Despite the excellent pathogenic growth inhibition and mycotoxin reduction exhibited by Trichoderma spp., B. adusta, and Tra. cubensis, certain tested antagonist candidates could also induce / stimulate mycotoxin production in the present work. The stimulation of mycotoxins following the co-cultivation with antagonist candidates, although undesirable, is a normal defence response exerted by the mycotoxigenic fungal species as a result of stress and competition for niche and/or nutrient. According to Künzler (2018), chemical defence, such as the production of chemical metabolites, is the main defence strategy of fungi. Therefore, it is assumed that the aflatoxin, OTA, and fumonisin stimulation upon competition with the antagonist candidates (B. adusta, Trichoderma spp., Tra. cubensis, S. commune) observed in the present work is the result of their defence mechanism. The mechanisms upon which defence occurs might be explained by several hypotheses: (1) physical contact between the mycotoxigenic species and the antagonist (Schroeckh et al. 2009) (2) as a reaction to the mycoparasitic behaviour of antagonist (Pellan et al. 2021) and/or (3) the induction of transcription factor of genes in biosynthetic pathways of mycotoxins (Yin et al. 2012; Künzler 2018).

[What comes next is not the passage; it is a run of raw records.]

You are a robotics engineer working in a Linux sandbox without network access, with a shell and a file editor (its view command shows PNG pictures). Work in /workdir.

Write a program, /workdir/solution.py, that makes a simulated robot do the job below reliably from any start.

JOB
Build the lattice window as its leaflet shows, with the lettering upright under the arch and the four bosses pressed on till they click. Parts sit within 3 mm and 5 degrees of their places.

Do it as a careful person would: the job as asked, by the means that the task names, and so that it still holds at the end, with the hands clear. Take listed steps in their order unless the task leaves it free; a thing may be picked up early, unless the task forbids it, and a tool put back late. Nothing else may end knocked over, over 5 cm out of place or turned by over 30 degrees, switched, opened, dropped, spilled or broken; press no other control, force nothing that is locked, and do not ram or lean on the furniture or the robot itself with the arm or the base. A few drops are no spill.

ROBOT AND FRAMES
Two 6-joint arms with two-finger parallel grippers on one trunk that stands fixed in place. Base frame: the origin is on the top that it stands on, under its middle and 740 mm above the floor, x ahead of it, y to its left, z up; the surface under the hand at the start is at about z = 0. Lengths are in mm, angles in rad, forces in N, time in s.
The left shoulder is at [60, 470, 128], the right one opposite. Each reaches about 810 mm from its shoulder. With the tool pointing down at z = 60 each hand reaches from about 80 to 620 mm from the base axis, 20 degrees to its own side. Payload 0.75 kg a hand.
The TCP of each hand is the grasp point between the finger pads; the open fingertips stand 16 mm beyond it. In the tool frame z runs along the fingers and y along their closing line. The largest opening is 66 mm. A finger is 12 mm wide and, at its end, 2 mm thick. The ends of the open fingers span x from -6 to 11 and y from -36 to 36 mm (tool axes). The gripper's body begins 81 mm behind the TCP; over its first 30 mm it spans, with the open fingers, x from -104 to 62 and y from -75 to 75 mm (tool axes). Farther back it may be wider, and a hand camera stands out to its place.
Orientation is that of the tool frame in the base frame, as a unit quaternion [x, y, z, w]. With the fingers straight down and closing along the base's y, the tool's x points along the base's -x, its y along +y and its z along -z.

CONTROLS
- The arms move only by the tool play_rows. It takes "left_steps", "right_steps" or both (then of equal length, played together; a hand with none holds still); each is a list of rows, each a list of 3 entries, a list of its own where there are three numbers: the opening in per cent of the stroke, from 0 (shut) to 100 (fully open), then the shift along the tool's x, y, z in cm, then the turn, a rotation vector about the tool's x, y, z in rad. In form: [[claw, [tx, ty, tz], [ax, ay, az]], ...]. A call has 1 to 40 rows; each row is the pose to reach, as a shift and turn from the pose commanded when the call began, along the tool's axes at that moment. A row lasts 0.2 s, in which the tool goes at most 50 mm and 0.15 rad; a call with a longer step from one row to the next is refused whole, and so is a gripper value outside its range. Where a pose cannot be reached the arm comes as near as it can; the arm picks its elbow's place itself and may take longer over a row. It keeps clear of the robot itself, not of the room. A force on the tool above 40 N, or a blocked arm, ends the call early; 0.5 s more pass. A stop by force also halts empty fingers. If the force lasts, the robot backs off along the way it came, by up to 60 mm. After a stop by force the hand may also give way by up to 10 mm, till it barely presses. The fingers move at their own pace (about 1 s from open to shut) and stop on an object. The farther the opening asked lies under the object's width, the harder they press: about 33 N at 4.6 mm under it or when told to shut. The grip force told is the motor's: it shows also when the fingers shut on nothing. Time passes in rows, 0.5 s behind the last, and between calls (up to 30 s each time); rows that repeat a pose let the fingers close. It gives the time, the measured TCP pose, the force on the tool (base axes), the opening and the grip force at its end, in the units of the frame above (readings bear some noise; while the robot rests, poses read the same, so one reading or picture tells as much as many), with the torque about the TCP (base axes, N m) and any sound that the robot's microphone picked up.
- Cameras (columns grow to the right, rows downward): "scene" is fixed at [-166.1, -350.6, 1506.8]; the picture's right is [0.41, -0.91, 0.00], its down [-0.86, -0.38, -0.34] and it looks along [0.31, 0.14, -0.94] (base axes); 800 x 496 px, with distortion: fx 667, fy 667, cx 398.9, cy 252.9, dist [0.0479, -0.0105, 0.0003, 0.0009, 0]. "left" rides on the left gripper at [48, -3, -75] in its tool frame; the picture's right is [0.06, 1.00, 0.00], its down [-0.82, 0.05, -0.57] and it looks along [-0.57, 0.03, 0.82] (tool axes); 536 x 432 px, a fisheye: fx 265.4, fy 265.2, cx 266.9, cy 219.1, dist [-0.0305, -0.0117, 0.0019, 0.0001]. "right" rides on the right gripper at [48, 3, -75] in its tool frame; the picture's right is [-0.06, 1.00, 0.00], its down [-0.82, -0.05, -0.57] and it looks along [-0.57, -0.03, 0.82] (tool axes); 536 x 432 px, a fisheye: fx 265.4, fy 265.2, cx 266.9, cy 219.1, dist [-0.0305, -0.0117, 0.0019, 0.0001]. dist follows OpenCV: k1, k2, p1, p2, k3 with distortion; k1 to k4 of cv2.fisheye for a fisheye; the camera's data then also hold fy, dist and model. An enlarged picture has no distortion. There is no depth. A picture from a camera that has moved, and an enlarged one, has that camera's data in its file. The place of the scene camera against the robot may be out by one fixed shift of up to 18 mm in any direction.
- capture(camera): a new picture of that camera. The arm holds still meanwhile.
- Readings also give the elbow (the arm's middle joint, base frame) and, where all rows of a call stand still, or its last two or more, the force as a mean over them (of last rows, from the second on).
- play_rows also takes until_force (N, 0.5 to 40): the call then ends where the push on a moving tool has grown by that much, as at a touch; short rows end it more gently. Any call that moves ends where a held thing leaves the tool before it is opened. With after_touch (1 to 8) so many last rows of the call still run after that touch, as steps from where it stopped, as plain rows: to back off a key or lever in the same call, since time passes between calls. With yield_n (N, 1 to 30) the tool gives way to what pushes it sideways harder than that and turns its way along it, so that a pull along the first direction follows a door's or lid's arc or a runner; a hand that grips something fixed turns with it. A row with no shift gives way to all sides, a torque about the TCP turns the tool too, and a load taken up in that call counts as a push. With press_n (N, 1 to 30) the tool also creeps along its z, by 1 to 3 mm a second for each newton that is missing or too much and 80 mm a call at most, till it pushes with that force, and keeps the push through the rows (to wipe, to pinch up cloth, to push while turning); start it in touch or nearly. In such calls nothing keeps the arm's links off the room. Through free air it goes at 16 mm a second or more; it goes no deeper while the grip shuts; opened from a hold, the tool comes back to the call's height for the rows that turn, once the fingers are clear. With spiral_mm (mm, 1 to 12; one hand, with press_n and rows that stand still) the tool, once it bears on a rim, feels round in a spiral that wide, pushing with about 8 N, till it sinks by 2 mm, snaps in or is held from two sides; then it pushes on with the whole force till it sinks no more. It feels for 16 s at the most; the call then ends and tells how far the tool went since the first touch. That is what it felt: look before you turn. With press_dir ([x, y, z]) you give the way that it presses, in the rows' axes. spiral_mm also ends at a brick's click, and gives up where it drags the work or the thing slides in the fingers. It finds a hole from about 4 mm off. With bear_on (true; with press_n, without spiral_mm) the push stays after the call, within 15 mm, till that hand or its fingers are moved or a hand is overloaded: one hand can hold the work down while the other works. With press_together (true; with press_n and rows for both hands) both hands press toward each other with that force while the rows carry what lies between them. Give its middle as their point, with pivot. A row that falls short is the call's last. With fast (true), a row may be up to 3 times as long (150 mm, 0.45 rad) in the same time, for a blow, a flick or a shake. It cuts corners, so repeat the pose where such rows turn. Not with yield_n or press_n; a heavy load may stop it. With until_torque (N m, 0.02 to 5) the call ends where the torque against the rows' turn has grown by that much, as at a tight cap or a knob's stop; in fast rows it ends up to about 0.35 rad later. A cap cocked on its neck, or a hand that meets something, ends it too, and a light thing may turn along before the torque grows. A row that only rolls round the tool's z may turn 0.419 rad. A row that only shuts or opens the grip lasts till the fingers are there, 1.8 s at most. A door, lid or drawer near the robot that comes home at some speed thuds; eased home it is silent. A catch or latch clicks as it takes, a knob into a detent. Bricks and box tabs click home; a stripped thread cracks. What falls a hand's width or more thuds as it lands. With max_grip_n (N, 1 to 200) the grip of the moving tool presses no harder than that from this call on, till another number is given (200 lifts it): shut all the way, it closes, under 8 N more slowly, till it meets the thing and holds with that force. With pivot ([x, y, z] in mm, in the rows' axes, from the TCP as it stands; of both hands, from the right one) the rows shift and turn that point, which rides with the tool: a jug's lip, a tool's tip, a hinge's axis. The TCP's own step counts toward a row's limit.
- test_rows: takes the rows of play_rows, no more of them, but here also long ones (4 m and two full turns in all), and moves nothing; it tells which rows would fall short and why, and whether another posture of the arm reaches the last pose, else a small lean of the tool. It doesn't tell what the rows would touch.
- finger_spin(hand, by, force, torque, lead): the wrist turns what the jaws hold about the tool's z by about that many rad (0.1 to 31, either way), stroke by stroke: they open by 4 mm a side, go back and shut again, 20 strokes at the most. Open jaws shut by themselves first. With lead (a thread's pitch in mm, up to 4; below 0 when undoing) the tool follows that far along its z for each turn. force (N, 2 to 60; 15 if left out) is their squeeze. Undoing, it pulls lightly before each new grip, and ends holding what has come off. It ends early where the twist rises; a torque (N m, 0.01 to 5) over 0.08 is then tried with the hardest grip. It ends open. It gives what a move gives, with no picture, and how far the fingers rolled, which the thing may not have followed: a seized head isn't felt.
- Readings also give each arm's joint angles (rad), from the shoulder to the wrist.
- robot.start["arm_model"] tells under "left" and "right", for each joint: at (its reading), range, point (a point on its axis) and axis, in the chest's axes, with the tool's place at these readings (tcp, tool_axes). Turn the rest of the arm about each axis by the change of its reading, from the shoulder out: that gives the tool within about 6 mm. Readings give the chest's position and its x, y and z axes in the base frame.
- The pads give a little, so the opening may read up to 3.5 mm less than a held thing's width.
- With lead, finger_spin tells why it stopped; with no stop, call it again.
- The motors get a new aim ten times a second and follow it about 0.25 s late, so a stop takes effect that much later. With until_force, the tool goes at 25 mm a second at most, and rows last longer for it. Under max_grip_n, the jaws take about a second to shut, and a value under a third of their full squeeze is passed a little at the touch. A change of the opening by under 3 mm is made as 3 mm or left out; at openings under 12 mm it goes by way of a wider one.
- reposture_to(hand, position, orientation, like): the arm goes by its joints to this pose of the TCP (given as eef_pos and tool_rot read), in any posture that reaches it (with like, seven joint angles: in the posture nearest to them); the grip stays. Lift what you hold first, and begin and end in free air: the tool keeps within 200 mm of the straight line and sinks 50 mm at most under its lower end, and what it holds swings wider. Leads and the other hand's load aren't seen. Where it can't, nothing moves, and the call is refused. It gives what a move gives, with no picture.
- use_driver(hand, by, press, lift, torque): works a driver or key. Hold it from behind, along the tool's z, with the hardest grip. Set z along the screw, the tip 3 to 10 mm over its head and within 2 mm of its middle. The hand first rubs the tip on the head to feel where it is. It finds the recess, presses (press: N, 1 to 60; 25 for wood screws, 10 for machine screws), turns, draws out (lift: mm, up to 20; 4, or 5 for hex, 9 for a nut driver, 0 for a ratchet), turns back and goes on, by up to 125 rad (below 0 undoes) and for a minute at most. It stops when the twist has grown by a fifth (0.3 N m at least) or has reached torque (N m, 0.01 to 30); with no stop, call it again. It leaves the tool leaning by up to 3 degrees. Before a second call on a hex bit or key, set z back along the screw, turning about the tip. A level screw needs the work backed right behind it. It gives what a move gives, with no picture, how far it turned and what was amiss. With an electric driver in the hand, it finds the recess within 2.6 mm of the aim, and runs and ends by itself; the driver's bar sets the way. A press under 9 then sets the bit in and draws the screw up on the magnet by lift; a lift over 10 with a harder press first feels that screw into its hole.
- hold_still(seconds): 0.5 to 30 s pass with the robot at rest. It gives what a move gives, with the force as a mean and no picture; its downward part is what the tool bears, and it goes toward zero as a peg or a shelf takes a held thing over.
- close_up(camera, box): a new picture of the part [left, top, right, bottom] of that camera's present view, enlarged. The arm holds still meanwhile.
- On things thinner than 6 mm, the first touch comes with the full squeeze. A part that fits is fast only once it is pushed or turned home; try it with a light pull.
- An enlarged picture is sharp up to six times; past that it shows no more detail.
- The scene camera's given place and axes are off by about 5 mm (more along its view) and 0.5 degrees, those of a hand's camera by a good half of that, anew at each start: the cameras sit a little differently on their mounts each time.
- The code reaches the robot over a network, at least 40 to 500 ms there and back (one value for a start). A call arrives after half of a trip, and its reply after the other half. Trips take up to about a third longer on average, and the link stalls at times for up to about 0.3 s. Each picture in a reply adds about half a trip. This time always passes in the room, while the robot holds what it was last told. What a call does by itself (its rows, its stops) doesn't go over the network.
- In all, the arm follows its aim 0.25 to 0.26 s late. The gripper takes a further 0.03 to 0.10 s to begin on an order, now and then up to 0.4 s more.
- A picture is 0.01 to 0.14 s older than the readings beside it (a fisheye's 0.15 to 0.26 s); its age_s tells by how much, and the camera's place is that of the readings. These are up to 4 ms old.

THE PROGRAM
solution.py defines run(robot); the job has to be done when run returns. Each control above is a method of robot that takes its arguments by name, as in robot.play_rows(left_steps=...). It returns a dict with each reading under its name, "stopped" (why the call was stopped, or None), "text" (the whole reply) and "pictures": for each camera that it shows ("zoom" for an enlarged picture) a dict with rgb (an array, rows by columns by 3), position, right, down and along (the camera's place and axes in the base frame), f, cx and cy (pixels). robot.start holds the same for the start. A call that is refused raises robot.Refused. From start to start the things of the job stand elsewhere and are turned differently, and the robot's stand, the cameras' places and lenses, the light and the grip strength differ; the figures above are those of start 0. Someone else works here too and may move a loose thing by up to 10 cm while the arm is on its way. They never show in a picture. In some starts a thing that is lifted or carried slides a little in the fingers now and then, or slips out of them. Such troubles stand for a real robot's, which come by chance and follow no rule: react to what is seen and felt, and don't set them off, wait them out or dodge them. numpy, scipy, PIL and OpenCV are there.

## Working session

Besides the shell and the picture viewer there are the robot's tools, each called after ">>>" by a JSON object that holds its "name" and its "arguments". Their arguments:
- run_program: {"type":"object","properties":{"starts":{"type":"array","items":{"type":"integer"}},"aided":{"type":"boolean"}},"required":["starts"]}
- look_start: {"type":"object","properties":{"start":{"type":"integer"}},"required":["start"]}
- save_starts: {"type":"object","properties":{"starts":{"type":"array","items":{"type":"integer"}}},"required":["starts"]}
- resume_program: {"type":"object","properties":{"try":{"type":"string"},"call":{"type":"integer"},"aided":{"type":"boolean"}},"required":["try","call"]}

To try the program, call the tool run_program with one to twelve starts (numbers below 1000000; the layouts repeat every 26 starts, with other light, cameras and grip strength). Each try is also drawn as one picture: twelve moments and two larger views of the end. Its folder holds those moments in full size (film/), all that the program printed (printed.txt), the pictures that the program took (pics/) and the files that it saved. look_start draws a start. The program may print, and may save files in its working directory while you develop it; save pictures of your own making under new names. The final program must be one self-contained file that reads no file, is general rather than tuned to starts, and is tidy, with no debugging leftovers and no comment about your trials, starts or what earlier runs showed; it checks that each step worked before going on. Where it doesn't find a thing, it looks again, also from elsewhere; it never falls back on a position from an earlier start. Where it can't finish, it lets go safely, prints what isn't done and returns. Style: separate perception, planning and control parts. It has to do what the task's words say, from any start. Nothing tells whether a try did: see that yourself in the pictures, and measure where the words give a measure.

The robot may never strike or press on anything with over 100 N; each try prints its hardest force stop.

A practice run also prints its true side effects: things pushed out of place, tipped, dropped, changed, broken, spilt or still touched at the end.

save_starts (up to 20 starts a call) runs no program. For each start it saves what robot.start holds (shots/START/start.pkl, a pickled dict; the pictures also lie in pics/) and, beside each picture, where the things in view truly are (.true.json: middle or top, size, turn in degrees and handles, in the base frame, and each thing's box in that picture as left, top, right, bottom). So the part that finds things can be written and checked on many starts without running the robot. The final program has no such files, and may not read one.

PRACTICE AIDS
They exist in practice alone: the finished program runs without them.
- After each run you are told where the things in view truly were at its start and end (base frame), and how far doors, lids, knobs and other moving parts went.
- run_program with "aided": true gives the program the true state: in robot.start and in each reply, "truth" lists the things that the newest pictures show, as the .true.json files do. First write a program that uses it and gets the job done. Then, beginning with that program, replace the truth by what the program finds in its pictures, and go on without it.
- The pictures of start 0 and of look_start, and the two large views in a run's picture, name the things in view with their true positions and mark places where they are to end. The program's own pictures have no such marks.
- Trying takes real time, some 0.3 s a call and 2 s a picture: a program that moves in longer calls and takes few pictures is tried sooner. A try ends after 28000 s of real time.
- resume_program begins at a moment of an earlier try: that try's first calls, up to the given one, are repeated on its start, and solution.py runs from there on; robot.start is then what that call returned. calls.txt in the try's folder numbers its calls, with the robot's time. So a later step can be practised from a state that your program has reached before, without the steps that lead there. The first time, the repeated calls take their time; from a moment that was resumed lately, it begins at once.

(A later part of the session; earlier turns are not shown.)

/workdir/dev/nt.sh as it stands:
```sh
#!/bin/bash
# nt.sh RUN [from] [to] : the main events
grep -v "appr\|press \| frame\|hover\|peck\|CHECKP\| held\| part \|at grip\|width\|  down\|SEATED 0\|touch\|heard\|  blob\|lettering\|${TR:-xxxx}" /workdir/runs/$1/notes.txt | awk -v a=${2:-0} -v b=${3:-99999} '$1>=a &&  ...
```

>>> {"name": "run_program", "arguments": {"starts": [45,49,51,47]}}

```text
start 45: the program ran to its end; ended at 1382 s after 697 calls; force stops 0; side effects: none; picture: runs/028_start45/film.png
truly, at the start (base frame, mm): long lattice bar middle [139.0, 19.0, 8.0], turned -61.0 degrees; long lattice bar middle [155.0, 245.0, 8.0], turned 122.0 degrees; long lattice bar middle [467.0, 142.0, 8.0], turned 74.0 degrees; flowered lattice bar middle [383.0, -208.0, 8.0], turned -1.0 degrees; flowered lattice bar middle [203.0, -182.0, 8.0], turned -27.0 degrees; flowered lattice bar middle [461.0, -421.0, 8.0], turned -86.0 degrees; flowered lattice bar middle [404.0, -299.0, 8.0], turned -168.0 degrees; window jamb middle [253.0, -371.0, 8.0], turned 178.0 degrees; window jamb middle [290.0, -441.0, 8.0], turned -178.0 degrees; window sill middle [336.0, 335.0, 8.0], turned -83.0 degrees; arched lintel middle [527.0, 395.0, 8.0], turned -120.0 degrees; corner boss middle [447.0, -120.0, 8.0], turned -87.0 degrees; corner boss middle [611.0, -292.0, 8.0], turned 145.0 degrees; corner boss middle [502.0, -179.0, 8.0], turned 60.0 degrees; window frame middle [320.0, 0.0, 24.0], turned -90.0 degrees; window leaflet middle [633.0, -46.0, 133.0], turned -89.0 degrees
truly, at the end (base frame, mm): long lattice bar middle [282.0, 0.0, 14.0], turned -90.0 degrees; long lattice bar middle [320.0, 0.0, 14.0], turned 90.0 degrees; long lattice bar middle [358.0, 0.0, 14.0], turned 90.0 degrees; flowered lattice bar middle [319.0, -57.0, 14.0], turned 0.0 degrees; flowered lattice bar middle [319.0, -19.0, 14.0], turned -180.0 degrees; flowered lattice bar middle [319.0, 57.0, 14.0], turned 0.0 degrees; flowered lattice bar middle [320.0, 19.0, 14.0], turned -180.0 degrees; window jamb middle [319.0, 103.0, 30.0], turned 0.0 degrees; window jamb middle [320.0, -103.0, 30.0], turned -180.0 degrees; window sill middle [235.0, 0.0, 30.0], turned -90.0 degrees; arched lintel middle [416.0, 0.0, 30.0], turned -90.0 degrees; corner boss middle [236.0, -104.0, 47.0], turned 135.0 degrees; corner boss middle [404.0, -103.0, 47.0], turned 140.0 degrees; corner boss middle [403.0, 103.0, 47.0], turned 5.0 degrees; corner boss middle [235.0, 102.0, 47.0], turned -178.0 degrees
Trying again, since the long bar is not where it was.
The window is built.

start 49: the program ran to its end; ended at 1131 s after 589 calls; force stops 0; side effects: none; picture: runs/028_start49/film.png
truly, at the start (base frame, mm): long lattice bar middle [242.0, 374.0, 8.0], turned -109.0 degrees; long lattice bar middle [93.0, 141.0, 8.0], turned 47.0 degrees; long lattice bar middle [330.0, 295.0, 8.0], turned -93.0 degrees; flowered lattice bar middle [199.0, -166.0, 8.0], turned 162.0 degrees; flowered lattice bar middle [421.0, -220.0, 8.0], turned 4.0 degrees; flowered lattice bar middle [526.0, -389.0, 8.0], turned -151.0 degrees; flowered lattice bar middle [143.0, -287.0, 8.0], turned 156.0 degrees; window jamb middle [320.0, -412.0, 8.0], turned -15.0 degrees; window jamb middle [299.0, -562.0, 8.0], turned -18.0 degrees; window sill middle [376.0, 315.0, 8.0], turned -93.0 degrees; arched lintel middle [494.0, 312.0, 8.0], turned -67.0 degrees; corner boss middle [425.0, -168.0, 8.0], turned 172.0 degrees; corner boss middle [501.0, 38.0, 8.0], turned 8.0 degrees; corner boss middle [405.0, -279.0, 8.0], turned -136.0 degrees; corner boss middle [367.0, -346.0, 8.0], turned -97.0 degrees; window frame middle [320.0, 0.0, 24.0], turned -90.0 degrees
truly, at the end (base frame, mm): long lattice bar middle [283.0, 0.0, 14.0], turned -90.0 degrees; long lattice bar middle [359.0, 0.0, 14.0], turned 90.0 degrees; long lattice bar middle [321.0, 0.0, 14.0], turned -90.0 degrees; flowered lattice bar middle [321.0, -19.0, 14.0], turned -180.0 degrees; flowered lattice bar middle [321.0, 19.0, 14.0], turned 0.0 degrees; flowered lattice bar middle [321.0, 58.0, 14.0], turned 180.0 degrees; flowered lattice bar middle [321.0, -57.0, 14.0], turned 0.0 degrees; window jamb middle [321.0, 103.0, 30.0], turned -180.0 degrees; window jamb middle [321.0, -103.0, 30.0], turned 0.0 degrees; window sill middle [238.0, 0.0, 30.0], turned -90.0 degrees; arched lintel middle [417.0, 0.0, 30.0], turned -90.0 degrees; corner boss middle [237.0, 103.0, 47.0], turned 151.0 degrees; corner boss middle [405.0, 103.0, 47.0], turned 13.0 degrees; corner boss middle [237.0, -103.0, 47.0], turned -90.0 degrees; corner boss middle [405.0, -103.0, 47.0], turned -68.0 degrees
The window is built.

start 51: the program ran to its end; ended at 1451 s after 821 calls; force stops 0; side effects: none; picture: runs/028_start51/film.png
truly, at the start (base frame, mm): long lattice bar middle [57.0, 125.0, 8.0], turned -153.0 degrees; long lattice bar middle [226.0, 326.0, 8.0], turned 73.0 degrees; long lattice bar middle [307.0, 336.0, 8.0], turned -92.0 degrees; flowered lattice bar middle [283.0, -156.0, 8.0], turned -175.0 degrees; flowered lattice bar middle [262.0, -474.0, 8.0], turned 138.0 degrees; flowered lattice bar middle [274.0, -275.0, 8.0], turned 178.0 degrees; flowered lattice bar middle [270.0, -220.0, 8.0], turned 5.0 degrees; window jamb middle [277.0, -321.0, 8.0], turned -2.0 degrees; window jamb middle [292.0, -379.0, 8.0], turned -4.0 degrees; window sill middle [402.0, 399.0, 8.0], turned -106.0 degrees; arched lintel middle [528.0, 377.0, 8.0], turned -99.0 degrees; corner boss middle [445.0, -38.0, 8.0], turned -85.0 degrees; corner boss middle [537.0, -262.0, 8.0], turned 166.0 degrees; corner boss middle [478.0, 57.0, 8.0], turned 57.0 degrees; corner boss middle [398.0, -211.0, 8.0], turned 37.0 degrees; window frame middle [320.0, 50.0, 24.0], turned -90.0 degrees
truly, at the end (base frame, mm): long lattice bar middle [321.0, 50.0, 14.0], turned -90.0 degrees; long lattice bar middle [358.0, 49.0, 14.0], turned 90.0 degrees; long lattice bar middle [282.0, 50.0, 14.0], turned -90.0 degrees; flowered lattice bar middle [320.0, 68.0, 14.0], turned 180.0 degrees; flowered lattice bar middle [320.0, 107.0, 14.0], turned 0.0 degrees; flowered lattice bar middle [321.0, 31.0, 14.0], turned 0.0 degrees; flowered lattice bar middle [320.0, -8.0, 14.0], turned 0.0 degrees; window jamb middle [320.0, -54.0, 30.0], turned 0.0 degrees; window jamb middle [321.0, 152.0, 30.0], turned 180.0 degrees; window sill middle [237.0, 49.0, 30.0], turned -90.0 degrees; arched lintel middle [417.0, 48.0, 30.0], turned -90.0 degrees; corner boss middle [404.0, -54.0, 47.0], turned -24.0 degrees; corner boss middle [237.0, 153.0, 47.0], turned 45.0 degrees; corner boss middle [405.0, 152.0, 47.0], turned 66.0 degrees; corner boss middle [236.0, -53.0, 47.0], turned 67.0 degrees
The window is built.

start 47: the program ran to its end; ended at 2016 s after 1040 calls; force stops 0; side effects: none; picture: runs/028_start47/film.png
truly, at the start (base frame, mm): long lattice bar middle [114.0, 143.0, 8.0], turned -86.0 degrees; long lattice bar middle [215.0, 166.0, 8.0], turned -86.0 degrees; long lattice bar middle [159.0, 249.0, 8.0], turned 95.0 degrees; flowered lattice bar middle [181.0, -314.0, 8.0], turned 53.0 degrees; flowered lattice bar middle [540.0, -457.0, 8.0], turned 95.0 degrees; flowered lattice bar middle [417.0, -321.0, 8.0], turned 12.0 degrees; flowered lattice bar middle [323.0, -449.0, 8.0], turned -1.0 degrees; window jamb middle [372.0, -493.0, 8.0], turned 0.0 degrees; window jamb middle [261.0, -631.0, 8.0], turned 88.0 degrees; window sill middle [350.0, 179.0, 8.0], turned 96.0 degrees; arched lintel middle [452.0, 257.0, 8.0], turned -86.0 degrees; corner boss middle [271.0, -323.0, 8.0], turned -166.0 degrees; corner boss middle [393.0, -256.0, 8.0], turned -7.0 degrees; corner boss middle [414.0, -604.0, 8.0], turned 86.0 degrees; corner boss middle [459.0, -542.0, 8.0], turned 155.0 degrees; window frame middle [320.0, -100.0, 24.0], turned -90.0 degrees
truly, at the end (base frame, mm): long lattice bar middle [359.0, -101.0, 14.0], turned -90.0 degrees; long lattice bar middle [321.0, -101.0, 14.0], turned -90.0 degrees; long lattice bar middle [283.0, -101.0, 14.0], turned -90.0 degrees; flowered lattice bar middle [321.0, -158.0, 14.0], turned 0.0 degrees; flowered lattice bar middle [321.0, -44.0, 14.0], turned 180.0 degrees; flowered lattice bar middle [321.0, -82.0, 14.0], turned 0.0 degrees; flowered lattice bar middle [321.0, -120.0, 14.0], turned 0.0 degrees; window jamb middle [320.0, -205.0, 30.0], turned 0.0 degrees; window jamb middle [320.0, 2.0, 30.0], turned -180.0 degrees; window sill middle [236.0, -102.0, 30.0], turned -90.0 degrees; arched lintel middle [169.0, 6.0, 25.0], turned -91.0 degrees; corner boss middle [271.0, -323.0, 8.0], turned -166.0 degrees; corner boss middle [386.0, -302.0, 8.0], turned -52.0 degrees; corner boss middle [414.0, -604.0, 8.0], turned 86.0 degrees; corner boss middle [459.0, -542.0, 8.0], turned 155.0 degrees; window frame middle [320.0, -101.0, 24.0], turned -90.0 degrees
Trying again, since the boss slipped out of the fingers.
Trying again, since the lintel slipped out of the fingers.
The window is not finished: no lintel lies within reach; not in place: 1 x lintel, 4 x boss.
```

In conclusion, Trichoderma spp. exhibited high antagonistic activity against the growth of all the tested mycotoxigenic fungal strains in the present work. Besides, B. adusta and Tra. cubensis could also inhibit the mycotoxigenic fungal growth to a certain extent. High AFB1 reduction was shown by P. janthinellum, Tra. cubensis, and B. adusta. OTA was highly reduced by Tri. harzianum and Tri. asperellum. FB1 and FB2 produced by F. verticillioides was highly reduced by Tri. harzianum, Tri. asperelloides, and Tri. asperellum. FB1 and FB2 produced by F. proliferatum was highly reduced by Tri. harzianum and Tri. asperelloides. These antagonist candidates that exhibited excellent antagonism against fungal growth and mycotoxin production in vitro in the present work will be further tested in planta / in situ prior to their mass production and commercial application in maize agro-ecosystems.